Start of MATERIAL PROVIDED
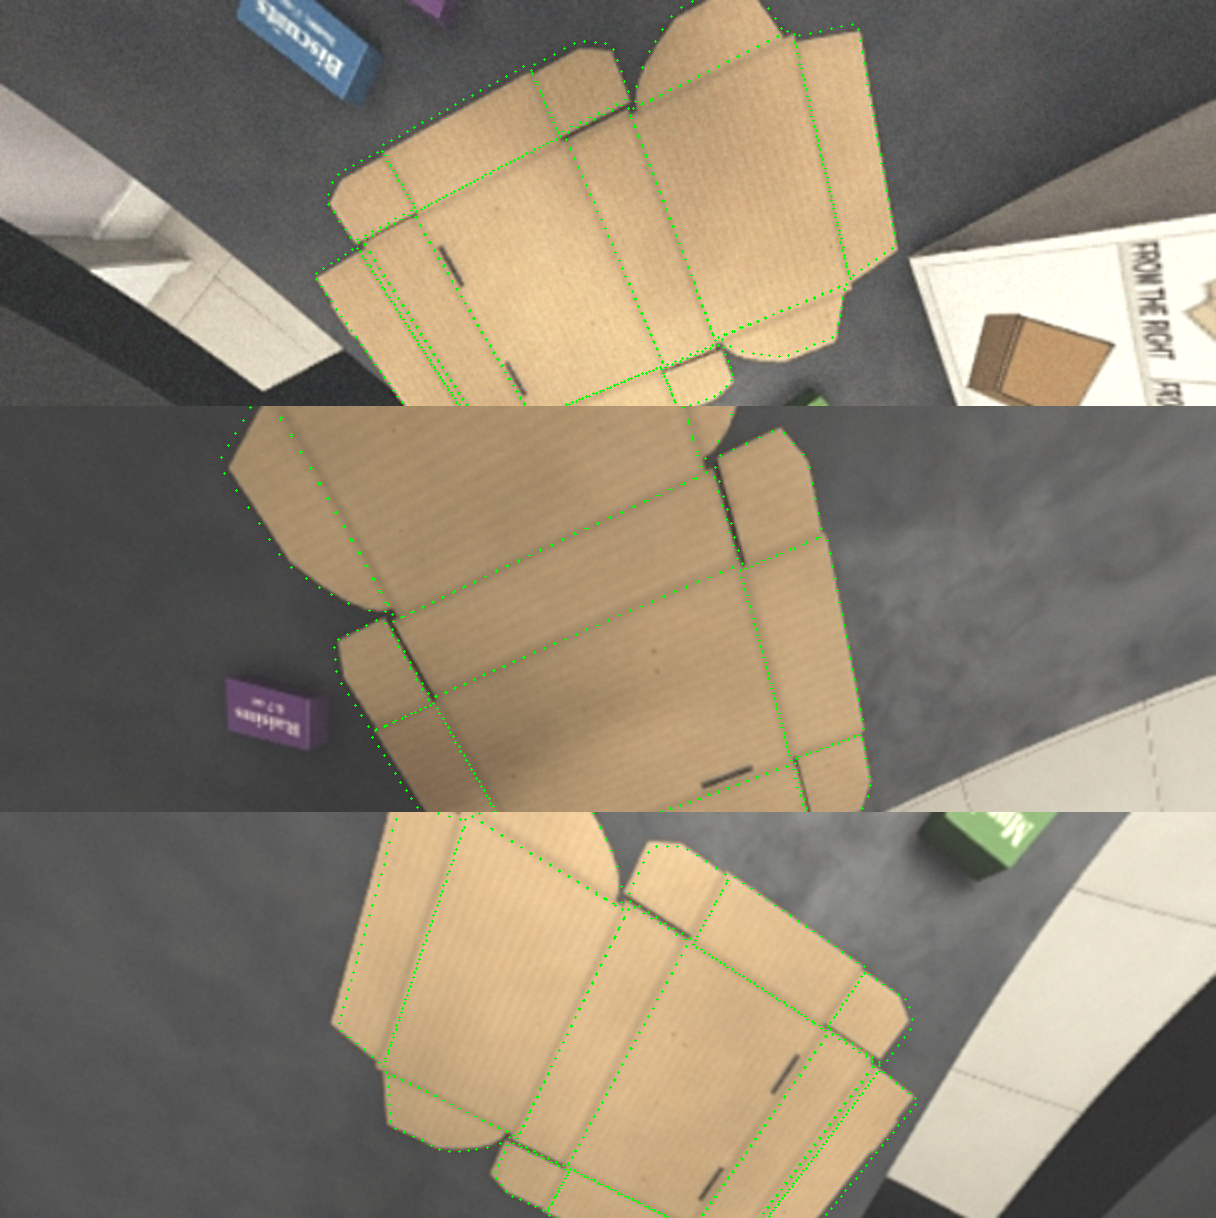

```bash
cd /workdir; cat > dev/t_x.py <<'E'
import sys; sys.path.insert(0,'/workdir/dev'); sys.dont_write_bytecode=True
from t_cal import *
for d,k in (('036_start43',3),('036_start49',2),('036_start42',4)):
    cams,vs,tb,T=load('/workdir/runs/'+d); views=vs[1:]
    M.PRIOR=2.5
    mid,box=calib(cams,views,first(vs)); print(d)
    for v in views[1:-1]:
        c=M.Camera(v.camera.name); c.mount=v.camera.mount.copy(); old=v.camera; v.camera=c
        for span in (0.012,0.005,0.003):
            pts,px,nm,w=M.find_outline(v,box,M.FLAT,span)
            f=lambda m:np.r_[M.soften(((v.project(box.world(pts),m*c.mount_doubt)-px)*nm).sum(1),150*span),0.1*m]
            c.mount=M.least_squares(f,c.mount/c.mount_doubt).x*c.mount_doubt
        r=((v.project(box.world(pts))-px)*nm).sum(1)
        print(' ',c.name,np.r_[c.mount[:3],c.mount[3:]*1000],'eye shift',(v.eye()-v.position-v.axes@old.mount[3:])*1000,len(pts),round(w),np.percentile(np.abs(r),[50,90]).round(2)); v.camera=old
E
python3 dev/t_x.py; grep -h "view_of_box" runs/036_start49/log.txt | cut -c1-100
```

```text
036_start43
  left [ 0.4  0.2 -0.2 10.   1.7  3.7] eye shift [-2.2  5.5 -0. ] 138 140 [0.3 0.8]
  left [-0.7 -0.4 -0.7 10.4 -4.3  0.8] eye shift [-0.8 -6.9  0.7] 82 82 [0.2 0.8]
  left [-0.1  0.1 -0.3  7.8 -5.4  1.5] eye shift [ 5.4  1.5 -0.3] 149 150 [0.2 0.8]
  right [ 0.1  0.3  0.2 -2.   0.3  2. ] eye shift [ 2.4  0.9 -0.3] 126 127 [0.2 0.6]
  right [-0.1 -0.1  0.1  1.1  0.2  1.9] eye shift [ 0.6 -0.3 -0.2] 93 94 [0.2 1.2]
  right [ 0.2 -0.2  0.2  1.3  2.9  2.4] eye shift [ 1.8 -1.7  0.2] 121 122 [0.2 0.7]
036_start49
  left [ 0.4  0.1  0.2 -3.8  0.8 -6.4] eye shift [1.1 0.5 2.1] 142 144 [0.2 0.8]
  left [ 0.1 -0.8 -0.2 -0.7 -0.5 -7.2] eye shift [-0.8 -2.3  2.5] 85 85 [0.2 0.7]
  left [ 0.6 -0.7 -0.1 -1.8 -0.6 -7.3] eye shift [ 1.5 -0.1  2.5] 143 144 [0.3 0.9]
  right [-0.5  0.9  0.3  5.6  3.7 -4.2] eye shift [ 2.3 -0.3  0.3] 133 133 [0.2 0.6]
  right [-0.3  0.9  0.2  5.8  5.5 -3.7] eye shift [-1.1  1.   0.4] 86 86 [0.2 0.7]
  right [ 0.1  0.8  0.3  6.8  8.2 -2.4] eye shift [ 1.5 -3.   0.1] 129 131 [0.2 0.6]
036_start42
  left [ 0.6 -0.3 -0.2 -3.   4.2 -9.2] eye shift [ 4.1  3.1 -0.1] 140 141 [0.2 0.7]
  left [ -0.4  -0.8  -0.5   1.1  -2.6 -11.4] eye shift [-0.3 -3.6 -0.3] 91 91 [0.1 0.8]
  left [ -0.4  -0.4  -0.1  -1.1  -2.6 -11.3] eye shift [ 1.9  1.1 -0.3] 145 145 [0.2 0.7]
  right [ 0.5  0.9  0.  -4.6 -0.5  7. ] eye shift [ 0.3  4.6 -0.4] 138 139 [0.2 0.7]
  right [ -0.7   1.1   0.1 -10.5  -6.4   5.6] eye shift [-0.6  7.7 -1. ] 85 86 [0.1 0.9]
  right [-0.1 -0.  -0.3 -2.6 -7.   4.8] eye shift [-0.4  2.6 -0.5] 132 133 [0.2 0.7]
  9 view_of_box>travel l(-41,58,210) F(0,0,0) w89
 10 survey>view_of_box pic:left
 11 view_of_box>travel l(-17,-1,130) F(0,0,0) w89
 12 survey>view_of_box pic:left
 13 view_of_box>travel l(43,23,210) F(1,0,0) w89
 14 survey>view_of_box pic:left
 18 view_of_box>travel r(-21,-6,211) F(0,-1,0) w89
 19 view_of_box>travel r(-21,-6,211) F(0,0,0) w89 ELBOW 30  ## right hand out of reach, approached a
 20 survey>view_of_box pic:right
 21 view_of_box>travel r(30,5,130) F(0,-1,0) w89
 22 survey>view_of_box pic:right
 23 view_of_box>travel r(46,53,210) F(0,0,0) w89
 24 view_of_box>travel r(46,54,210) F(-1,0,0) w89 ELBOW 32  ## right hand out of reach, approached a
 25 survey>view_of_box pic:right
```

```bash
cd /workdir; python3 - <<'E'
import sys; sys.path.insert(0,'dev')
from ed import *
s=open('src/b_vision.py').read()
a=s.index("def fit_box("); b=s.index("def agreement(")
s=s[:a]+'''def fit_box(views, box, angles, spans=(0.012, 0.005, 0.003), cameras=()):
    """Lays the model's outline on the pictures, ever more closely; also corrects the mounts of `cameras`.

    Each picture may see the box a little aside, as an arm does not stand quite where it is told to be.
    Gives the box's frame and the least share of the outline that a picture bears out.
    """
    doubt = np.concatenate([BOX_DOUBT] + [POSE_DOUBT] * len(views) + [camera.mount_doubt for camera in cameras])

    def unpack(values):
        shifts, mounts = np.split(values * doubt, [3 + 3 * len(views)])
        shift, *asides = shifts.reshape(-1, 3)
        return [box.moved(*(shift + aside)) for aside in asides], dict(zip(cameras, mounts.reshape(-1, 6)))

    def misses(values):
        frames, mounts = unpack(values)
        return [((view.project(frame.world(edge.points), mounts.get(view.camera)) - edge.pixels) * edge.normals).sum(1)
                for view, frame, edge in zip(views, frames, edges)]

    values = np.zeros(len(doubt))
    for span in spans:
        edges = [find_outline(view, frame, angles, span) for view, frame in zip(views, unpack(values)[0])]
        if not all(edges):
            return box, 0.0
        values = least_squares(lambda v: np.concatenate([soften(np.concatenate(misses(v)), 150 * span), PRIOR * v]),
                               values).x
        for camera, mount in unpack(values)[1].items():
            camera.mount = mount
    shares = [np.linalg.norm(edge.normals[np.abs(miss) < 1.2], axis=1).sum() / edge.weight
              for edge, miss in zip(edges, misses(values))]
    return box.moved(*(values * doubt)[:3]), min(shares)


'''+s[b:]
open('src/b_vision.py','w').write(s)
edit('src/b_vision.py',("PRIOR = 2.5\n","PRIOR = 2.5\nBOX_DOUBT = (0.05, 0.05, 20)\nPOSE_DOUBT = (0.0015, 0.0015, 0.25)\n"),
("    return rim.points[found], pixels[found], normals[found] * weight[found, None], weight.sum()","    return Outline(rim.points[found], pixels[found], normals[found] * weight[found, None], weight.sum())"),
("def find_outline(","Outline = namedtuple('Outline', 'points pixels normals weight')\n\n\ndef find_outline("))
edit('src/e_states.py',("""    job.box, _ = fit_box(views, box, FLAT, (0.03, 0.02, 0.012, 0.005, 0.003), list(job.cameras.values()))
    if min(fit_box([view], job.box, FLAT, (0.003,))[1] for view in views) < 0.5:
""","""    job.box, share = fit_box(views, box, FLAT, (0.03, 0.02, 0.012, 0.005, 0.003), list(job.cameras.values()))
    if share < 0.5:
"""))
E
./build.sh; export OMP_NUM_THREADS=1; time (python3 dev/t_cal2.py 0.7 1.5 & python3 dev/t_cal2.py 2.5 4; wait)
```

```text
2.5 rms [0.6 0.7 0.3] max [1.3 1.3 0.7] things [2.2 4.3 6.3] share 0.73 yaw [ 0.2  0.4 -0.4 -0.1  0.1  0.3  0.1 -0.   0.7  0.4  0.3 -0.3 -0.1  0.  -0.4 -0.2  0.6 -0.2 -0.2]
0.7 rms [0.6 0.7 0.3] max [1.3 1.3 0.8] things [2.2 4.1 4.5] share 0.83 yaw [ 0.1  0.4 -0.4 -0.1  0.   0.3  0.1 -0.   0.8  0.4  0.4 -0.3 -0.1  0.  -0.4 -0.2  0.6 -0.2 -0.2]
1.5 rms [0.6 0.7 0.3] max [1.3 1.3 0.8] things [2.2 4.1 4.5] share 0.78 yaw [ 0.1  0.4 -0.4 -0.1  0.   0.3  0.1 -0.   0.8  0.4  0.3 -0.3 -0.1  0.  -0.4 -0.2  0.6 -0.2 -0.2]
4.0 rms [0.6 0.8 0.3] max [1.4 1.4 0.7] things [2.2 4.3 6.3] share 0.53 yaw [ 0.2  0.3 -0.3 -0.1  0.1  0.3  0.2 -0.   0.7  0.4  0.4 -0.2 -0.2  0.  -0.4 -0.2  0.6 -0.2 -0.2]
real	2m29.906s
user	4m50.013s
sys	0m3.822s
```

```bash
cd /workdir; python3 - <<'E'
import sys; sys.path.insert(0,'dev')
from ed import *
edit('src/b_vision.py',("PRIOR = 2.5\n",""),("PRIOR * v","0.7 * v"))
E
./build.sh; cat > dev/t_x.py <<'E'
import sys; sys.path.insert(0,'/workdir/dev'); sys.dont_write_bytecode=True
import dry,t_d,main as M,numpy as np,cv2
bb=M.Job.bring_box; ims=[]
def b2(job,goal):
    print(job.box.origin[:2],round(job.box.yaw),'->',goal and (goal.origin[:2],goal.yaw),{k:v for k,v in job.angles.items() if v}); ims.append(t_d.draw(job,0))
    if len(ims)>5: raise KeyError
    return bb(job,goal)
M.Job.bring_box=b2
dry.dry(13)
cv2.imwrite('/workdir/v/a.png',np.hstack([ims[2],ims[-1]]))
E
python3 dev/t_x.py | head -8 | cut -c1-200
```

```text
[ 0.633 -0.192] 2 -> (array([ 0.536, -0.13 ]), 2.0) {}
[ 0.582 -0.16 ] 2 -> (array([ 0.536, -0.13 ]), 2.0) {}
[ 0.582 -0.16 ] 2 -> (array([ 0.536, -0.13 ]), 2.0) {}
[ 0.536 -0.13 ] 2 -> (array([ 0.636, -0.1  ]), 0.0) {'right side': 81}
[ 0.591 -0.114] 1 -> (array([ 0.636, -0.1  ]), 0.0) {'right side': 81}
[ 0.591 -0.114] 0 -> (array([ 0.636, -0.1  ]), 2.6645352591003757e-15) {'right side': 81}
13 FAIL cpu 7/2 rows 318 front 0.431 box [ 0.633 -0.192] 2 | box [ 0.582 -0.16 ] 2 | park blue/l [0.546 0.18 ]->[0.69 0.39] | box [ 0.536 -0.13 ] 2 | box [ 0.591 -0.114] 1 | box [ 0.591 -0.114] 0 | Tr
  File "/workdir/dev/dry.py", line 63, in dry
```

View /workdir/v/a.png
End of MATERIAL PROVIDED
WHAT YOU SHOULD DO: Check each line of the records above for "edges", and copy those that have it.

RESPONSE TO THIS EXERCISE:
                for view, frame, edge in zip(views, frames, edges)]
        edges = [find_outline(view, frame, angles, span) for view, frame in zip(views, unpack(values)[0])]
        if not all(edges):
              for edge, miss in zip(edges, misses(values))]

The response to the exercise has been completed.